She followed the stairs to the top floor and wound her way down the hall.

The door to Darlington’s room was open.

He’s here. Again, the certainty came at her, but worse this time. He’d left the light on for her. He wanted her to find him. He would be sitting in his bed, long legs crossed, bent over a book, dark hair falling over his forehead. He would look up, cross his arms. It’s about time.

She wanted to run toward that square of light, but she forced herself to take measured steps, a bride approaching an altar, her certainty draining away, the refrain of He’s here shifting from one step to the next until she realized she was praying: Be here, be here, be here.

The room was empty. It was small compared to the lodgings at Il Bastone, a strange round room that had clearly never been meant to be a bedroom and

somehow reminded her of a monk’s chamber. It looked exactly as she had last seen it: the desk pushed against one curved wall, a yellowing newspaper clipping of an old roller coaster taped above it, as if it had been forgotten there; a mini-fridge—because of course Darlington wouldn’t want to stop reading or working to go downstairs for sustenance; a high-backed chair placed by the window for reading. There were no bookshelves, only stacks and stacks of books piled at varying heights, as if he had been in the process of walling himself in with colored bricks. The desk lamp cast a circle of light over an open book: Meditations on the Tarot: A Journey into Christian Hermeticism.
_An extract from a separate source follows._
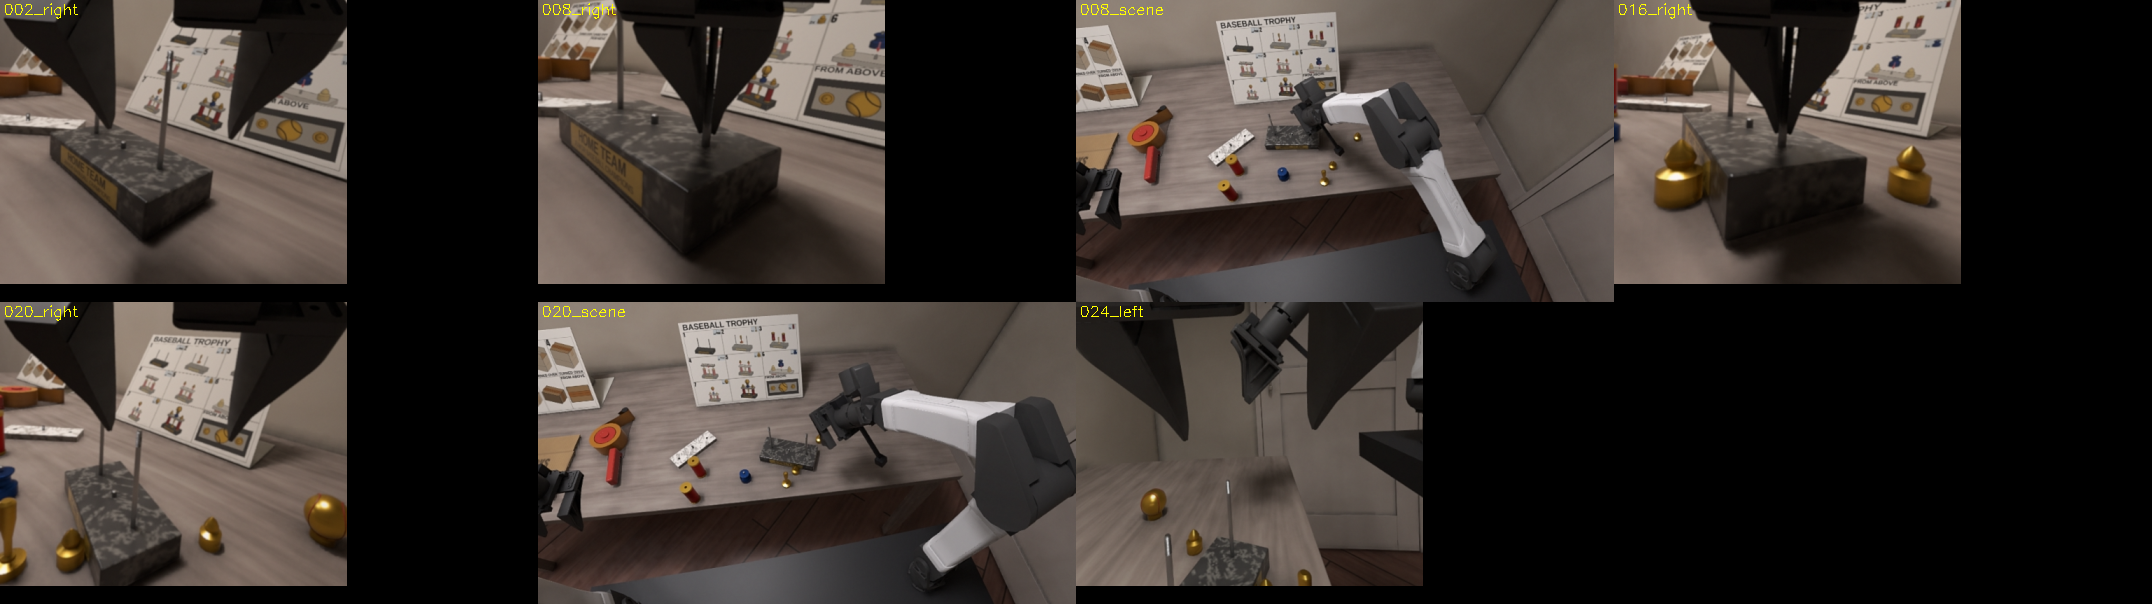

Dawes. Dawes had come to see to the house, to sort the mail, to take the car out. Dawes had come to this room to study. To be closer to him. Maybe to wait for him. She’d been called away suddenly, left the lights on, assumed she’d be back that evening to take care of it. But Alex had been the one to return the car. It was that simple.

Darlington was not in Spain. He was not home. He was never coming home. And it was all Alex’s fault.

A white shape cut through the dark from the corner of her vision. She leapt backward, knocking over a pile of books, and swore. But it was just Cosmo, Darlington’s cat.

He prowled the edge of the desk, nudging up against the warmth of the desk lamp. Alex always thought of him as Bowie Cat because of his marked- up eye and streaky white fur that looked like one of the wigs Bowie had worn in Labyrinth. He was stupid affectionate—all you had to do was hold your hand out and he would nuzzle your knuckles.

Alex sat down on the edge of Darlington’s narrow bed. It was neatly made, probably by Dawes. Had she sat here too? Slept here?

Alex remembered Darlington’s delicate feet, his scream as he’d vanished.

She held her hand down, beckoning to the cat. “Hey, Cosmo.”

He stared at her with his mismatched eyes, the pupil of the left like an inkblot.

“Come on, Cosmo. I didn’t mean for it to happen. Not really.”

Cosmo padded across the room. As soon as his small sleek head touched Alex’s fingers, she began to cry.

 

 

Alex slept in Darlington’s bed and dreamed that he was curled behind her on the narrow mattress.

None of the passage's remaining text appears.